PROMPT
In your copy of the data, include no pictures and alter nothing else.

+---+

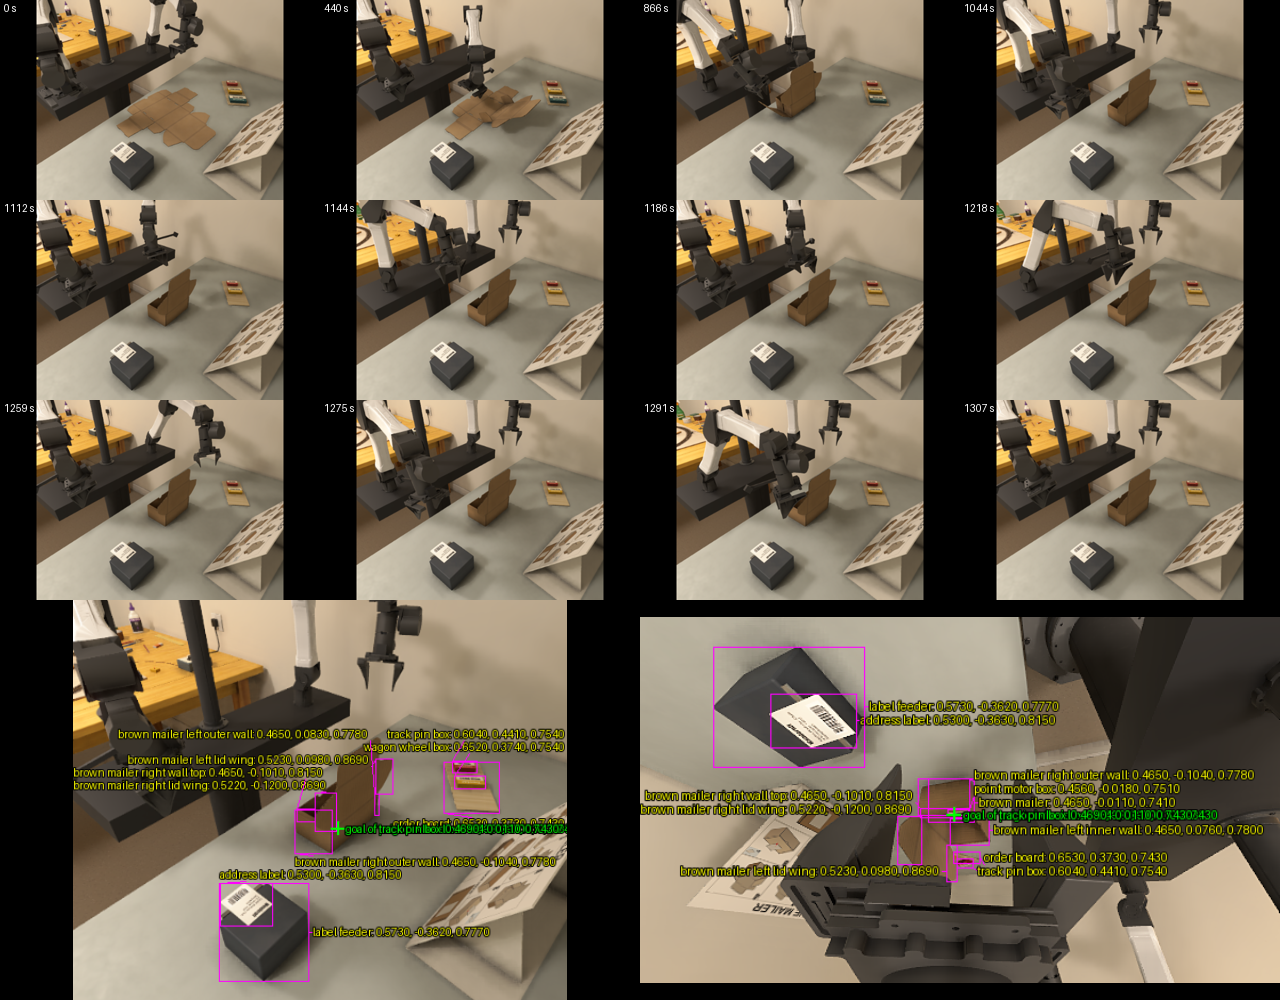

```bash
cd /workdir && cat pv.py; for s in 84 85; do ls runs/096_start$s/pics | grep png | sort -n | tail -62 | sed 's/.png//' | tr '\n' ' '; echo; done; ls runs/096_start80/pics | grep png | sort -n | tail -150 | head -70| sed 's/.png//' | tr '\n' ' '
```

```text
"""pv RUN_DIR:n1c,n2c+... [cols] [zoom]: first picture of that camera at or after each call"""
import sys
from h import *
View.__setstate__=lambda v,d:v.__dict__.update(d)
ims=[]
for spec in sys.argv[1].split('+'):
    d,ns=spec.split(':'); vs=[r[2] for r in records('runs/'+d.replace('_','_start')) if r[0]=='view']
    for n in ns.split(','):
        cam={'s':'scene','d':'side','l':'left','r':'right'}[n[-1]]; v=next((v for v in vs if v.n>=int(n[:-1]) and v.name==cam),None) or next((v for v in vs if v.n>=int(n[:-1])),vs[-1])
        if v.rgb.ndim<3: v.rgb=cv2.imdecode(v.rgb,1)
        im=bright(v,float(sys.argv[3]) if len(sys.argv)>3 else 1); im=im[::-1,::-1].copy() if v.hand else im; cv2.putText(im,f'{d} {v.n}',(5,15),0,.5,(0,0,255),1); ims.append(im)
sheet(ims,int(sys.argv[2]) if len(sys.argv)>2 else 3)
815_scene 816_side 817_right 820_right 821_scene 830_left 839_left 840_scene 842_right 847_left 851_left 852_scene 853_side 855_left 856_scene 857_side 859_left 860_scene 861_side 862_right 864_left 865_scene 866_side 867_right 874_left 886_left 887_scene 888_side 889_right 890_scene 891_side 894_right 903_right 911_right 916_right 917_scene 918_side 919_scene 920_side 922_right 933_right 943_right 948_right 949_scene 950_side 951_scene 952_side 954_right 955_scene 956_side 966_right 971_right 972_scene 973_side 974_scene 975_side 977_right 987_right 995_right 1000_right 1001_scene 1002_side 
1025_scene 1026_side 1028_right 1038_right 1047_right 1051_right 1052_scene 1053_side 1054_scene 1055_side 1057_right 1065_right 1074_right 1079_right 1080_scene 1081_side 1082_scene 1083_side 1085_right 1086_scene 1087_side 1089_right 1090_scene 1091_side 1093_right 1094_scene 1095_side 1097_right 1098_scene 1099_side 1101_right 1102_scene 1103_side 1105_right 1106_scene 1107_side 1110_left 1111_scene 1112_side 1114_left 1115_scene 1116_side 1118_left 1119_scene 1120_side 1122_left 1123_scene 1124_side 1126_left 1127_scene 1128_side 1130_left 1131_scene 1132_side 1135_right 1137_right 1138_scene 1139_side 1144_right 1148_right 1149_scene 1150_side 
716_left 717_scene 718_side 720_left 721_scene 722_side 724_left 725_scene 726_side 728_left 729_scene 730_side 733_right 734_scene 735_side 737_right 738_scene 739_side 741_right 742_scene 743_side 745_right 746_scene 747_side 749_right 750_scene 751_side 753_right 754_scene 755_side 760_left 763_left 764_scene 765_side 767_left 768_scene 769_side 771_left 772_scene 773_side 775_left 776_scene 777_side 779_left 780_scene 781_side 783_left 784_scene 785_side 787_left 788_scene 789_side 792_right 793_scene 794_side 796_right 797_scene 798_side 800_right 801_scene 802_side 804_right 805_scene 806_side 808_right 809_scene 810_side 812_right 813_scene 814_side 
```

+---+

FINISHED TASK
```bash
cd /workdir && cat pv.py; for s in 84 85; do ls runs/096_start$s/pics | grep png | sort -n | tail -62 | sed 's/.png//' | tr '\n' ' '; echo; done; ls runs/096_start80/pics | grep png | sort -n | tail -150 | head -70| sed 's/.png//' | tr '\n' ' '
```

```text
"""pv RUN_DIR:n1c,n2c+... [cols] [zoom]: first picture of that camera at or after each call"""
import sys
from h import *
View.__setstate__=lambda v,d:v.__dict__.update(d)
ims=[]
for spec in sys.argv[1].split('+'):
    d,ns=spec.split(':'); vs=[r[2] for r in records('runs/'+d.replace('_','_start')) if r[0]=='view']
    for n in ns.split(','):
        cam={'s':'scene','d':'side','l':'left','r':'right'}[n[-1]]; v=next((v for v in vs if v.n>=int(n[:-1]) and v.name==cam),None) or next((v for v in vs if v.n>=int(n[:-1])),vs[-1])
        if v.rgb.ndim<3: v.rgb=cv2.imdecode(v.rgb,1)
        im=bright(v,float(sys.argv[3]) if len(sys.argv)>3 else 1); im=im[::-1,::-1].copy() if v.hand else im; cv2.putText(im,f'{d} {v.n}',(5,15),0,.5,(0,0,255),1); ims.append(im)
sheet(ims,int(sys.argv[2]) if len(sys.argv)>2 else 3)
815_scene 816_side 817_right 820_right 821_scene 830_left 839_left 840_scene 842_right 847_left 851_left 852_scene 853_side 855_left 856_scene 857_side 859_left 860_scene 861_side 862_right 864_left 865_scene 866_side 867_right 874_left 886_left 887_scene 888_side 889_right 890_scene 891_side 894_right 903_right 911_right 916_right 917_scene 918_side 919_scene 920_side 922_right 933_right 943_right 948_right 949_scene 950_side 951_scene 952_side 954_right 955_scene 956_side 966_right 971_right 972_scene 973_side 974_scene 975_side 977_right 987_right 995_right 1000_right 1001_scene 1002_side 
1025_scene 1026_side 1028_right 1038_right 1047_right 1051_right 1052_scene 1053_side 1054_scene 1055_side 1057_right 1065_right 1074_right 1079_right 1080_scene 1081_side 1082_scene 1083_side 1085_right 1086_scene 1087_side 1089_right 1090_scene 1091_side 1093_right 1094_scene 1095_side 1097_right 1098_scene 1099_side 1101_right 1102_scene 1103_side 1105_right 1106_scene 1107_side 1110_left 1111_scene 1112_side 1114_left 1115_scene 1116_side 1118_left 1119_scene 1120_side 1122_left 1123_scene 1124_side 1126_left 1127_scene 1128_side 1130_left 1131_scene 1132_side 1135_right 1137_right 1138_scene 1139_side 1144_right 1148_right 1149_scene 1150_side 
716_left 717_scene 718_side 720_left 721_scene 722_side 724_left 725_scene 726_side 728_left 729_scene 730_side 733_right 734_scene 735_side 737_right 738_scene 739_side 741_right 742_scene 743_side 745_right 746_scene 747_side 749_right 750_scene 751_side 753_right 754_scene 755_side 760_left 763_left 764_scene 765_side 767_left 768_scene 769_side 771_left 772_scene 773_side 775_left 776_scene 777_side 779_left 780_scene 781_side 783_left 784_scene 785_side 787_left 788_scene 789_side 792_right 793_scene 794_side 796_right 797_scene 798_side 800_right 801_scene 802_side 804_right 805_scene 806_side 808_right 809_scene 810_side 812_right 813_scene 814_side 
```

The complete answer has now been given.